= Toby Maduot =

South Sudanese politician

Dr. Toby Maduot Parek (1936-May 24, 2012), was the chairman of the Sudan African National Union (SANU), a member of parliament in the government of southern Sudan (GOSS) Legislative Assembly, and a member of the Sudanese Group for Human Rights (SGHR).

== Life ==
Toby Maduot was born in Rualbet in Tonj North County (now in Warrap State) in 1936, and after early studies in his native Tonj and secondary school at Ahfad in Omdurman, he completed his medical training at Charles University in Czechoslovakia.
Following his return from Eastern Europe in 1965, he worked as a medical doctor in central Sudan and Khartoum, and then joined politics as a SANU member under the leadership of late William Deng Nhial Deng Mabuoc. He held posts as a Minister at the Presidency in Khartoum in 1969, and then as the first Southern Commissioner of Bahr El-ghazal in 1971.
After the Addis Ababa Agreement in 1972, he was elected to the People’s Assembly and named the first Minister of Health of the Southern Regional Government. He subsequently held the Information and Housing portfolios under the then High Executive Council for Southern Sudan. However, his greatest contribution was in his field as a Medical Doctor who selflessly served in the all corners of Sudan, and especially during the years of the second civil war when his clinic in El Haj Yousif in Khartoum was a sanctuary and refuge for thousands of displaced South Sudanese and other marginalized Sudanese living in the shantytowns of Khartoum.

Dr. Maduot was a political philosopher and played an instrumental role in shaping the ideology of SANU which later gave birth to Sudan People's Liberation Army/Movement. Working closely with his brother-in-law William Deng Nhial, one of Sudan's most important nationalist leaders in post-independence Sudan, he achieved recognition by the national government as they represented the first southern Sudanese political party. After the 1969 October Revolution, Dr. Maduot served in the cabinet and then was named Commissioner for Bahr al-Ghazal province in 1971.

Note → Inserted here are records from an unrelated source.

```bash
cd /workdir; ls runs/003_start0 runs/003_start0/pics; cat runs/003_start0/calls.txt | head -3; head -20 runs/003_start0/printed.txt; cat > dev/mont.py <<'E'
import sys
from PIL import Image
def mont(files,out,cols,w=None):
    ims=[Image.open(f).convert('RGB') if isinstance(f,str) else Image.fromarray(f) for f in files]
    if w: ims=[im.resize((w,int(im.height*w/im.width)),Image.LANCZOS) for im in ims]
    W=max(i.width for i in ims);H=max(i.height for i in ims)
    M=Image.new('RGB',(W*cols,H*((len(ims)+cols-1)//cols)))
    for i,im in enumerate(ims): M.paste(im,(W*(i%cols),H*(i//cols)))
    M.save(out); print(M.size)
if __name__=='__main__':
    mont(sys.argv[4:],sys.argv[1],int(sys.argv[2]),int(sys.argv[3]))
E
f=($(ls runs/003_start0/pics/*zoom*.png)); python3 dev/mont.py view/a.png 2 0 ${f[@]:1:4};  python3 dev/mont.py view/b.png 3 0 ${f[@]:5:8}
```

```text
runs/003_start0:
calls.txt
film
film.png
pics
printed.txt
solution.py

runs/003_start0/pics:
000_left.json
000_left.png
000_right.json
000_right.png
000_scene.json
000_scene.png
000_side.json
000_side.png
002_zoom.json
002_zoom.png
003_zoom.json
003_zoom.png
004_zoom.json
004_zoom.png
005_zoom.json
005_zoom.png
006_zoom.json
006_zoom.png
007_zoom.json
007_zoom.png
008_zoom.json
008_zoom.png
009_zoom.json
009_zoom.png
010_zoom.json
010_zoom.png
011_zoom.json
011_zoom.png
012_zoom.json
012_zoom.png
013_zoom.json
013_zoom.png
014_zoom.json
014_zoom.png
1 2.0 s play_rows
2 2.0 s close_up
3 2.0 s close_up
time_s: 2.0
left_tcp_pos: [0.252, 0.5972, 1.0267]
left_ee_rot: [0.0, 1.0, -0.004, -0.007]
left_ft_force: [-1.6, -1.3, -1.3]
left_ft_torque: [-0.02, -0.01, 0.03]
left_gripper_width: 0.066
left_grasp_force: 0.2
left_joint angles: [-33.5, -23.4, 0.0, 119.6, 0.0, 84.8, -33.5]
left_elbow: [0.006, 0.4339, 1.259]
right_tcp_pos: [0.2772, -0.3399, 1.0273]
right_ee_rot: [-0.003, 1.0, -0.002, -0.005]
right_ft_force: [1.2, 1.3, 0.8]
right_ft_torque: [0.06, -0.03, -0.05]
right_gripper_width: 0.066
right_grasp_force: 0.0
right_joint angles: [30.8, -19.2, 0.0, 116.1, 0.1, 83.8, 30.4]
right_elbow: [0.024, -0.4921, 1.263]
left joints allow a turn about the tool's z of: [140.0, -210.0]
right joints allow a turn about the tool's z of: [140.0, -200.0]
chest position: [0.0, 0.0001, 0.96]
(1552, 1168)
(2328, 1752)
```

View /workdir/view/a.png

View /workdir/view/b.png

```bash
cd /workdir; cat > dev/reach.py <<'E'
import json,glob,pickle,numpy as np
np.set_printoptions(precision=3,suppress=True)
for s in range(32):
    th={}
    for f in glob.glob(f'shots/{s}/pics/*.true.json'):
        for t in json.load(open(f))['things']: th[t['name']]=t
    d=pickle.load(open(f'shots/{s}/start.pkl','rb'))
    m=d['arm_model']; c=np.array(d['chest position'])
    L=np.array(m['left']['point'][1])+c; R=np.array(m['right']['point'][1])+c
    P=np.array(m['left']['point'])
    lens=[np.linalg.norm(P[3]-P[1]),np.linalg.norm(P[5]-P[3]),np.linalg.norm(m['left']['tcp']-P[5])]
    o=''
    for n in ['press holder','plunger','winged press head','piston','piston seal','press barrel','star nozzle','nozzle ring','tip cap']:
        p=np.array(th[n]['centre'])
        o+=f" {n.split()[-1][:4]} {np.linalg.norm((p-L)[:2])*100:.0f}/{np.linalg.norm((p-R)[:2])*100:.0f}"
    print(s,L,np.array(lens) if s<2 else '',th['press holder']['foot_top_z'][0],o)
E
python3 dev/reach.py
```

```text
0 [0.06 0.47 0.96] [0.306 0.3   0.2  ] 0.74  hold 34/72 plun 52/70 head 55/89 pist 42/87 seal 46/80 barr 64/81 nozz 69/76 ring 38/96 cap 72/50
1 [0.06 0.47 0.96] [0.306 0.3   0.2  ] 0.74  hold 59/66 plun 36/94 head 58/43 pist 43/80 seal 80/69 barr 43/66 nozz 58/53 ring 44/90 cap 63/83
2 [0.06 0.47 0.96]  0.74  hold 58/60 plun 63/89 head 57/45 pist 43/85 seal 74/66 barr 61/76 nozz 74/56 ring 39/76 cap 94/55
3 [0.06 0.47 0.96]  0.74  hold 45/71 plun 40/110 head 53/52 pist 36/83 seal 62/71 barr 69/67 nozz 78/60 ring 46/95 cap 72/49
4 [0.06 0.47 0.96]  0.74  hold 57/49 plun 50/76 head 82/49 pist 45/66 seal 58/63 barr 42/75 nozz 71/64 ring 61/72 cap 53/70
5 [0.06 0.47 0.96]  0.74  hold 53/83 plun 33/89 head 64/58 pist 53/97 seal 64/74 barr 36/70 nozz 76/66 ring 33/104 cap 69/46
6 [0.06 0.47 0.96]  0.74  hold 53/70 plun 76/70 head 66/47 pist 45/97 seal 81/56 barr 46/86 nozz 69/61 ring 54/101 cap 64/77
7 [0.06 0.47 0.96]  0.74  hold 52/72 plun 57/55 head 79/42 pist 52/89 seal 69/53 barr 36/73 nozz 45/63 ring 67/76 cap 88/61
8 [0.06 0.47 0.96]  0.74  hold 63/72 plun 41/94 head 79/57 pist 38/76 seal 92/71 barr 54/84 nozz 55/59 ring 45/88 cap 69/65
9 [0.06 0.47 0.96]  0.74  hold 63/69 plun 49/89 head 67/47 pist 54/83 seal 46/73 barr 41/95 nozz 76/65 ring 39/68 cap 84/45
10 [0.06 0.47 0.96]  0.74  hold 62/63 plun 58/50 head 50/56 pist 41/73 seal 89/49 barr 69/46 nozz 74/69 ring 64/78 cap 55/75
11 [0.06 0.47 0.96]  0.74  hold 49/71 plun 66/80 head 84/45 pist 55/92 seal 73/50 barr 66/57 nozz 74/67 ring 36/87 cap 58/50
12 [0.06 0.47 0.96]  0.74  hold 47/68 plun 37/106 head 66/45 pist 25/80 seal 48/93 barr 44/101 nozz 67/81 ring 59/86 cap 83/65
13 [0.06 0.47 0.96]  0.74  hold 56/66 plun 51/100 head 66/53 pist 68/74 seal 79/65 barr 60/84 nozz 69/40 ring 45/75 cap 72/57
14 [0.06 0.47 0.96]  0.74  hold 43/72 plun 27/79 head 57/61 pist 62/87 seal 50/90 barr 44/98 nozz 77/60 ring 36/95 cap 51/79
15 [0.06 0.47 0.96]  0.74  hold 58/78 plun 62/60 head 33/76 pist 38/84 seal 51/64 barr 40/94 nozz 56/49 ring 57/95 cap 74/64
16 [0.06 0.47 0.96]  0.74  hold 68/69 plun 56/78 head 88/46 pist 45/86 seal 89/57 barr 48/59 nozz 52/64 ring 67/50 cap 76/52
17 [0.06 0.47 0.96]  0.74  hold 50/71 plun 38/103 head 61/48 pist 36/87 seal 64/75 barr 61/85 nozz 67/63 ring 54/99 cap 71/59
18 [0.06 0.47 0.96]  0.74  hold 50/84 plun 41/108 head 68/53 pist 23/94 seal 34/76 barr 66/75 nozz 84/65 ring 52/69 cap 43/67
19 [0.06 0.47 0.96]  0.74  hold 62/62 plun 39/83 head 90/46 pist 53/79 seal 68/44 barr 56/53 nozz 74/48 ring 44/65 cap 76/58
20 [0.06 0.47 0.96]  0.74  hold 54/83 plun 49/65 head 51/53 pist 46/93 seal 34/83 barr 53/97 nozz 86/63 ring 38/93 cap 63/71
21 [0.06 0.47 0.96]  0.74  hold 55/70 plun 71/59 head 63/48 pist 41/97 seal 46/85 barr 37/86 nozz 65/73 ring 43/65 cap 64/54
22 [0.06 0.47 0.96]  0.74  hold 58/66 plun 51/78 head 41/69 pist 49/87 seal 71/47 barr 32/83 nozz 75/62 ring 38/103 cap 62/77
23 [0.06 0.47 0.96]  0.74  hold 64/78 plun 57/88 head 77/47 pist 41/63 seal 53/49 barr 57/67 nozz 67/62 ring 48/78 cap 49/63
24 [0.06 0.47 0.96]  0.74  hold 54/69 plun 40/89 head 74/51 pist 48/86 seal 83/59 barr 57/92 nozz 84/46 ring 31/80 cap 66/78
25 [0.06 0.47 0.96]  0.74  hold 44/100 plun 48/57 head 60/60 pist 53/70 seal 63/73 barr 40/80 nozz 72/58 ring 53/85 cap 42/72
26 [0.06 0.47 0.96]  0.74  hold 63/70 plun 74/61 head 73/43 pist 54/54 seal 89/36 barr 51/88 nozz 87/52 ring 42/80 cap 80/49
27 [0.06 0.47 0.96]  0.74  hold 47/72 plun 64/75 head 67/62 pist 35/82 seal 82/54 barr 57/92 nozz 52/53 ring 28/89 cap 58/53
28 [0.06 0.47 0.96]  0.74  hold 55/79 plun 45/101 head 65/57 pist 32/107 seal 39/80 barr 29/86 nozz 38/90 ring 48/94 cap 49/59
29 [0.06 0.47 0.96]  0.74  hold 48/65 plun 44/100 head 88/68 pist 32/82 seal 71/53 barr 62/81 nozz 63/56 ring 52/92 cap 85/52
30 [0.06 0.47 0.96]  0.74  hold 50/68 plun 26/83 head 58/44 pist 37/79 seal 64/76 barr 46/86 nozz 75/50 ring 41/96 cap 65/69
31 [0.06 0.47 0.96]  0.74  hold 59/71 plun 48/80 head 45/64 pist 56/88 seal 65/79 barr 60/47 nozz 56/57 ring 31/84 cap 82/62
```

After the signing of the Addis Ababa Agreement of 1972, in which he played a key role, Dr. Maduot became a member of the Southern Region High Executive Council (HEC) as the Minister of Health in the first regional cabinet under Abel Alier, and was elected to the Regional Peoples Assembly. He was subsequently appointed by President Jaafar Nimeiri as the first South Sudanese Commissioner of Bahr elGhazal Region in 1971, and then held several cabinet posts in the HEC under both Abel Alier and Joseph Lagu. Dr. Maduot is a principled human rights activist, secularist thinker, and strong opponent of the war, enslavement, and other disasters that the government has been escalating against the People of Sudan. During the rise of the SPLM/A, Dr. Maduot was one of the few Southern leaders who remained in Khartoum and fought politically as he always did. He operated a small Medical Clinic in one of the most impoverished suburbs of Khartoum in Elhaj Yousif, and devoted himself to fighting for human rights and an end to the war in the South of the country from which most of his patients came. The Sudan government arrested Dr. Maduot continuously along with journalist Alfred Taban, lawyer Mustafa Abdel-Gadir, lawyer Ali Al-Sayed, and many other democratic leaders or professionals who honestly and publicly criticized the regime's repression, war mongering, and non-democracy.

Maduot lived under intensive security surveillance before the peace agreement of 2005. He was repeatedly detained by the regime's security team for years in Khartoum. He was constantly harassed and interrogated but consistently refused to comply with the security team's unlawful procedure, which flagrantly violated international human rights law. On June 28, 2002 SHRO-Cairo issued a follow-up report addressed to the High Commissioner of Human Rights (Geneva), the African Commission on Human Rights (Banjul), and the other human rights organizations. Human rights worldwide call for the release of Dr. Toby Maduot after the government’s extension of his unlawful incarceration irrespective of his urgent need to medical attention at the time. Human rights and others became very involve and Dr. Toby became a known and respected figure as he peacefully shed light on the suffering of his people in Sudan. His Humanitarianism and commitment to democracy and human rights will remain his shining legacy for years to come. Late Dr. Toby Maduot was a husband to Mrs. Carmen Kwei Mawien, Late Mrs. Victoria Yar Arol (a pioneering politician in her own right), and Mrs. Sarah Paul Lako. 18 children and 12 grandchildren survive him. His body rests in Tonj, South Sudan.